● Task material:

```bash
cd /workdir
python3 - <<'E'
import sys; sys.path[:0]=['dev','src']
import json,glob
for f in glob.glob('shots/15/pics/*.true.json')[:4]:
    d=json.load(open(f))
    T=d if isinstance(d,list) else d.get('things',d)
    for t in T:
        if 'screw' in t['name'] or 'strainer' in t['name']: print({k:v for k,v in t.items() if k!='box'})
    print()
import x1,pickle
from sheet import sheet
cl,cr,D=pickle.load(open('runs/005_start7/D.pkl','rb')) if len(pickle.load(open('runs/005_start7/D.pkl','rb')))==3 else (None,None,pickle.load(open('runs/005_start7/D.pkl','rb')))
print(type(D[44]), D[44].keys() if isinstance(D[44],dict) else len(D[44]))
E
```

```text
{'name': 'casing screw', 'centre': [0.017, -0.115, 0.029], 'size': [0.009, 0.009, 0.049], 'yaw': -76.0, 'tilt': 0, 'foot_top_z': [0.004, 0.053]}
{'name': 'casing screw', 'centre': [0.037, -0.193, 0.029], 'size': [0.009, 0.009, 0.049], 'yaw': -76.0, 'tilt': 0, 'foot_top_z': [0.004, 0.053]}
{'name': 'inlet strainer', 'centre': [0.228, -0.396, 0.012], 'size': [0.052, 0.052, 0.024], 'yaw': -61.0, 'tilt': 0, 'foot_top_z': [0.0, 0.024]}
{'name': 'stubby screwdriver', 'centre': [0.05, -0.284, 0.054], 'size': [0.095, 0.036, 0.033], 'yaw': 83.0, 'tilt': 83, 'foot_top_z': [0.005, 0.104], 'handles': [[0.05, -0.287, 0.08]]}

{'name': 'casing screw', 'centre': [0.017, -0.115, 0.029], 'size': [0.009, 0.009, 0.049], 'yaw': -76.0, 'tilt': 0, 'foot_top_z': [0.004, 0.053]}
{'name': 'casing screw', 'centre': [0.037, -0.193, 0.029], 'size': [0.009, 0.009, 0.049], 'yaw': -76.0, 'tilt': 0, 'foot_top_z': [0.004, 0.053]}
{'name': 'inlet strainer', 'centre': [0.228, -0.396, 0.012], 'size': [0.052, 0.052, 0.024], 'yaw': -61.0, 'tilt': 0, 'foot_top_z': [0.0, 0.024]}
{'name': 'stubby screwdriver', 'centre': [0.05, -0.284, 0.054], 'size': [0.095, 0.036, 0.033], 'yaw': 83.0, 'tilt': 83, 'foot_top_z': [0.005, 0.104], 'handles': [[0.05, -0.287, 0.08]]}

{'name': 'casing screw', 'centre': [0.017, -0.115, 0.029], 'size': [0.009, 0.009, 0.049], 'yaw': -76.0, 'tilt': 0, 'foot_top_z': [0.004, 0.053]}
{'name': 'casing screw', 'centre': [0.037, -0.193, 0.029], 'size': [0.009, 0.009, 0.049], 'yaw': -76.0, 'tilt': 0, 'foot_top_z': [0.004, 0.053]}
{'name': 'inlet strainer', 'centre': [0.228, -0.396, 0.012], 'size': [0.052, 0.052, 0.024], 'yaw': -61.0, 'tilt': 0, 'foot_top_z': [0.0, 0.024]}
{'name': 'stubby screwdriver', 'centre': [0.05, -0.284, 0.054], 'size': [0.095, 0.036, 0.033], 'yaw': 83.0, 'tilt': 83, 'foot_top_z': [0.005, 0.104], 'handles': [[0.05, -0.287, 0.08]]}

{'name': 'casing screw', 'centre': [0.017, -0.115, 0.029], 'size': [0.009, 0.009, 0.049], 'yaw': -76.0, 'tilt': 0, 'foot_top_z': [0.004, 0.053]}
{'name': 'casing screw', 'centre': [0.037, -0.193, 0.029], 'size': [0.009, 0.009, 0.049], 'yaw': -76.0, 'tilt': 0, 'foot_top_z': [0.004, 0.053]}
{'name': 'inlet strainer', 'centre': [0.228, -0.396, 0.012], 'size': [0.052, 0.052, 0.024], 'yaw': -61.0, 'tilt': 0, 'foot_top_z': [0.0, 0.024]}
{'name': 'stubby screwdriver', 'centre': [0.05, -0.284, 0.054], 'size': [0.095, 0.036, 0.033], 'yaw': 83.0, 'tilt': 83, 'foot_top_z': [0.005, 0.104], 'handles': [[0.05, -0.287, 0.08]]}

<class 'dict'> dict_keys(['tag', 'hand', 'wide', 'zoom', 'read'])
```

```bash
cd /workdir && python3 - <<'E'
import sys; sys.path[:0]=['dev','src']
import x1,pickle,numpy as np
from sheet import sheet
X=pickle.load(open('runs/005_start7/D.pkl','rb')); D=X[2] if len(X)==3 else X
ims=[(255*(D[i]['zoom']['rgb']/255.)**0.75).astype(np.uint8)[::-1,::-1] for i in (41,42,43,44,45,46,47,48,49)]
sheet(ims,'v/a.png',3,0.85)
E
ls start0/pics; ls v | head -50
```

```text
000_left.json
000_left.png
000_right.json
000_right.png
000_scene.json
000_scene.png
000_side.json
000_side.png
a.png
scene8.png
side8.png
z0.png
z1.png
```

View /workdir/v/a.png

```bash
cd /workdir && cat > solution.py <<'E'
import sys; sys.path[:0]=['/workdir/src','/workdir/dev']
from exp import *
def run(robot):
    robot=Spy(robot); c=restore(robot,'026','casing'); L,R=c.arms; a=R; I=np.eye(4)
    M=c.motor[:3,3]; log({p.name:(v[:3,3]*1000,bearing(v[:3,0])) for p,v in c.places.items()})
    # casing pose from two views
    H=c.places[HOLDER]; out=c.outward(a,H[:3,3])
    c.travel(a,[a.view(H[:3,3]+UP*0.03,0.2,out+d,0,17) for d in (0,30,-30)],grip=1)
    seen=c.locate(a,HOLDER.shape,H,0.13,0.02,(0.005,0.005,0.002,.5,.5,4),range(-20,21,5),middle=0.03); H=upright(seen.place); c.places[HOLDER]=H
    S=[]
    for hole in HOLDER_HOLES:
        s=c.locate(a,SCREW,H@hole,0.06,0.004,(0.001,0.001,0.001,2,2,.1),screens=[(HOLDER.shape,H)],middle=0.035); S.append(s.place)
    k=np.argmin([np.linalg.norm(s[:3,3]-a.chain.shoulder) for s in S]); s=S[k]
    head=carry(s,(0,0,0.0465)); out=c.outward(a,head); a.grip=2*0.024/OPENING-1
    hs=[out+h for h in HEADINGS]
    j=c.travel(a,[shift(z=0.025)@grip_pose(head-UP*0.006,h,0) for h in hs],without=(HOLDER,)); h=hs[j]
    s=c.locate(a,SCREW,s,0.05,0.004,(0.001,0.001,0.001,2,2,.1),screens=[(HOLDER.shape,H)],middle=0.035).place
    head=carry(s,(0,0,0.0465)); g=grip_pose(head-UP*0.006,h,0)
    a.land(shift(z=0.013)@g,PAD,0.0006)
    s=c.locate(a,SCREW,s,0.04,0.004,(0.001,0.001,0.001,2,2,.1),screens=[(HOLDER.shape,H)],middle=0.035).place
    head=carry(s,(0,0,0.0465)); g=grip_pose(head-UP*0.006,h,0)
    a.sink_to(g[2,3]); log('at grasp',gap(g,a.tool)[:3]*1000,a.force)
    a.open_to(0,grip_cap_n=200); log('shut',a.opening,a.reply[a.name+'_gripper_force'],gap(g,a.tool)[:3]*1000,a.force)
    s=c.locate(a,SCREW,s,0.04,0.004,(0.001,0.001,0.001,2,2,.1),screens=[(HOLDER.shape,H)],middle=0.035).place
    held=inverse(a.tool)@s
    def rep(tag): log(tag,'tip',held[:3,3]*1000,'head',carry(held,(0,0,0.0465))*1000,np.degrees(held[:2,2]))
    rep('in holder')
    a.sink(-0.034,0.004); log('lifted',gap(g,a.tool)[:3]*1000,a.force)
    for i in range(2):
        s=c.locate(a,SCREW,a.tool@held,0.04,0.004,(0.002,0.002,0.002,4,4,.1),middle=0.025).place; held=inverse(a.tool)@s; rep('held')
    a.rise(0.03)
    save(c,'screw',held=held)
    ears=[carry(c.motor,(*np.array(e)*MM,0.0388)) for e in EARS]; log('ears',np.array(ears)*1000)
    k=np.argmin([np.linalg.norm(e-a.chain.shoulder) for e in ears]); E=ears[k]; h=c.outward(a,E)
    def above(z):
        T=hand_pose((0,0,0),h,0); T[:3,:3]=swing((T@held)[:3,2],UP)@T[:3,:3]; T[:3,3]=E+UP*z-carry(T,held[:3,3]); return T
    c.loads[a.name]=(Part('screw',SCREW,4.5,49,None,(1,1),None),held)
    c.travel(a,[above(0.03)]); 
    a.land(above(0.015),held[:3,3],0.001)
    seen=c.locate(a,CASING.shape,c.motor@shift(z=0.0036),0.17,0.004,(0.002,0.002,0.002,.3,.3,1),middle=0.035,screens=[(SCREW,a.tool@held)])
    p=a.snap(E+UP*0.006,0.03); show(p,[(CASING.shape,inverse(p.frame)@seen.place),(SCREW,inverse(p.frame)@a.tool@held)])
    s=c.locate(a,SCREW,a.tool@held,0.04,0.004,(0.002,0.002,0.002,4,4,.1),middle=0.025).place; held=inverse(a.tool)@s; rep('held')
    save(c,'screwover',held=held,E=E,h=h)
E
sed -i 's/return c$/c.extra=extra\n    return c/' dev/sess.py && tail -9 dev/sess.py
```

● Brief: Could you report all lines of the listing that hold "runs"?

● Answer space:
cl,cr,D=pickle.load(open('runs/005_start7/D.pkl','rb')) if len(pickle.load(open('runs/005_start7/D.pkl','rb')))==3 else (None,None,pickle.load(open('runs/005_start7/D.pkl','rb')))
X=pickle.load(open('runs/005_start7/D.pkl','rb')); D=X[2] if len(X)==3 else X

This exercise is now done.